Questions remain over pension changes as MPs back Koolmees plan
Sweeping changes to the pension system have been backed by MPs, but questions remain about how the reforms will work in practice.
Social affairs minister Wouter Koolmees secured the support of all four coalition parties as well as Labour (PvdA), GroenLinks and the orthodox Protestant party SGP on Tuesday evening. Last week delegates of the largest Dutch trade union, FNV, backed the measures.
The new system, which emerged from nearly 10 years of negotiations, replaces the fixed-rate pension with one tied to stock market prices, meaning pensioners will not know how much they stand to receive until they retire.
The rule that all payments made during a worker’s career count equally towards their final pension is also being scrapped to reflect the reality that investments made in the early years have more time to grow in value.

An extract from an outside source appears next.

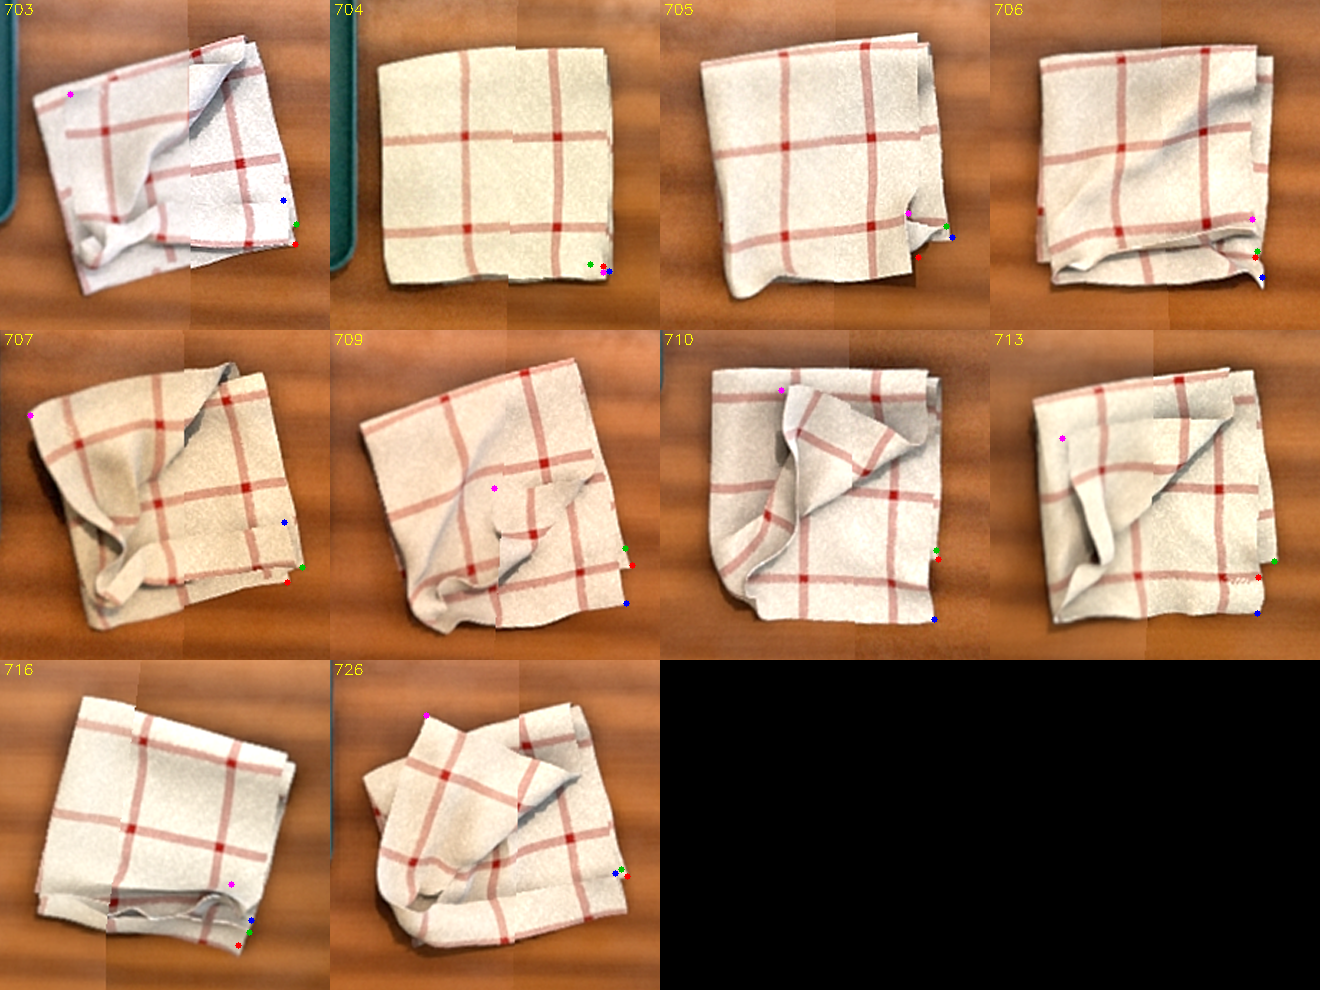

Under the old system workers receive 2% of the full state pension for every year they contribute.
The government says the reforms will safeguard pension funds for future generations, but opponents such as the Socialist Party and 50Plus have labelled it a ‘gamblers’ pension’.
Labour and GroenLinks backed the changes after securing a number of concessions, including capping the retirement age at 67 in the short term and allowing people with physically demanding jobs to retire three years earlier.
Transition
MPs focused in Tuesday’s debate on the implementation of the plans and the transition from the new system to the old. A compensation mechanism to prevent workers aged between 35 and 55 losing out in the transition from the old system to the new one.
CDA MP Pieter Omtzigt called for two committee sessions to be scheduled in the autumn where MPs can question experts on the impact of the new system.
Omtzigt said €1500 billion would be needed to cover the costs of the transition. ‘An astronomic sum. A four-minute debate with no hearings is not the kind of detailed assessment that I’m proposing,’ he said.